In one of his books, Fr. William Bausch, a senior priest of our diocese, provided this description of heaven and hell: “Heaven is where the cooks are French, the police are British, the mechanics are German, the lovers are Italian and everything is organized by the Swiss. Hell is where the cooks are British, the police are German, the mechanics are French, the lovers are Swiss, and everything is organized by the Italians.”
What are your images of heaven? Wings and halos? Robes, harps, trumpets? Floating along on a cloud? Standing at the pearly gates with the hope that St. Peter finds our name in his book? These are amusing images but they are also our poor human attempt to describe a reality that is far beyond our imagining. When we think about it, don’t they trivialize a truth that should be considered with great seriousness?
Today’s reading from the Book of Revelation prompts me to think about heaven. St. John has a vision of a new heavens and a new earth. Heaven is our goal. The Baltimore Catechism made this clear at the outset, in its answer to Question #2: Why did God make you? God made me to know him, to love him and to serve him in this world so that I might be happy with him in the next. Heaven is Christ’s promise and desire for us: “This is the will of my Father, that everyone who looks upon the Son and believes in him will have eternal life. Him I shall raise on the last day.” Yet, we know so little about it. Scripture provides images but no specific details about heaven. Perhaps this is because God knows that it is impossible for our natural faculties to grasp any supernatural truth in its totality. [The Afterlife, Federico Suarez, p. 69] Fr. Roland Knox said that trying to describe heaven is “like wanting to pay the works of Wagner on the teeth of a comb.” [The Afterlife, Federico Suarez, p. 72]
What can we understand about heaven? What happens when a soul enters heaven? Fr. Leo Trese, in his book, The Faith Explained gives us some idea:
“As the soul enters heaven, the impact of the Infinite Love that is God would be so shattering as to annihilate the soul, if God did not give the soul the strength to endure the happiness that is God...a happiness that nothing can take from us...an instant of pure bliss that will never end. There are other incidental joys that will be ours. There will be our joy in the company of our Savior and of our Mother Mary. There will be our joy in the companionship of the angels and saints, including our family members and friends who preceded or who followed us to heaven. But these joys will be only the tinkling of little bells compared to the crashing symphony of God’s love that beats upon us.” [pp. 151-152]

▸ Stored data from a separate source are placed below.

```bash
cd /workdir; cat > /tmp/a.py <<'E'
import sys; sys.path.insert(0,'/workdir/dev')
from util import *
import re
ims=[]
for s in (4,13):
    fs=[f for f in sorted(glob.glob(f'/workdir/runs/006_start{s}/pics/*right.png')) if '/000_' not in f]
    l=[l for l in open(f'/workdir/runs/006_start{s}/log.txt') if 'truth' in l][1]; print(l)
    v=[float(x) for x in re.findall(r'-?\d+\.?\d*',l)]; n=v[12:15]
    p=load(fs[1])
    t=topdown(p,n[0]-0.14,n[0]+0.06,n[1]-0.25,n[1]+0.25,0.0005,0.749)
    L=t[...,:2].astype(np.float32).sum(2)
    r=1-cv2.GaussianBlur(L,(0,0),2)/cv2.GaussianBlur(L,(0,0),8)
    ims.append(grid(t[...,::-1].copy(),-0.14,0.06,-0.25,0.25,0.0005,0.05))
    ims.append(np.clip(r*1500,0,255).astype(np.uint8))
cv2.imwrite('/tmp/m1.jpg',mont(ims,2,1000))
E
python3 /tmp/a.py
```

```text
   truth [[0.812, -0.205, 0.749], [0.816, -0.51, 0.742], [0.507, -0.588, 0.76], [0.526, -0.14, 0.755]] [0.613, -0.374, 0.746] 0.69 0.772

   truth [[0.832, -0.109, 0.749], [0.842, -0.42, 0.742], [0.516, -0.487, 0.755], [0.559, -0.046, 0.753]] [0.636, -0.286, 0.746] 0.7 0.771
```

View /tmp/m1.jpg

At the resurrection of the dead, our souls will be reunited to our bodies. God will make all things new. Our bodies will be transformed, that is to say, glorified—free from physical limitations, with no need of food, drink or rest. They shall have a perfection and beauty that reflects the perfection and beauty of God. We don’t become angels—angels belong to another order of God’s creation. They are purely spiritual beings. (I think the song of the angels might be, “I Ain’t Got No Body!”) We become not angels but saints; who will have glorified bodies. We’ll then understand how God was working in our life. We’ll have the answers to the questions and mysteries of life.
What will life be like; what will we do in heaven? Won’t we get bored? Is it like being in church for eternity? While worship is central to heaven, but it will be far richer than anything we experience on earth...but surely never boring! Boredom is a form of suffering, and there is no suffering in heaven.
Heaven is our goal and what God wants for us. But we must enter it. Whether we enter it, depends on how we spend our lives on earth. The key to the “pearly gate” yes, to use an image, is found in today’s Gospel: “I give you a new commandment: love one another. As I have loved you, so you also should love one another.” Only then will we come to know what God has prepared for us--what “eye has not seen, nor ear heard, nor even conceived in the mind of man.”
St. Fulgentius of Ruspe [Everyone knows St. Fulgentius] expressed it eloquently: “Christ made love the stairway that would enable all Christians to climb to heaven. Hold fast to it in all sincerity, give one another practical proof of it, and by your progress in it, make your ascent.” St. John of the Cross also reminded us of this when he said, “In the evening of life, we will be judged on love alone.” Therein lays the key!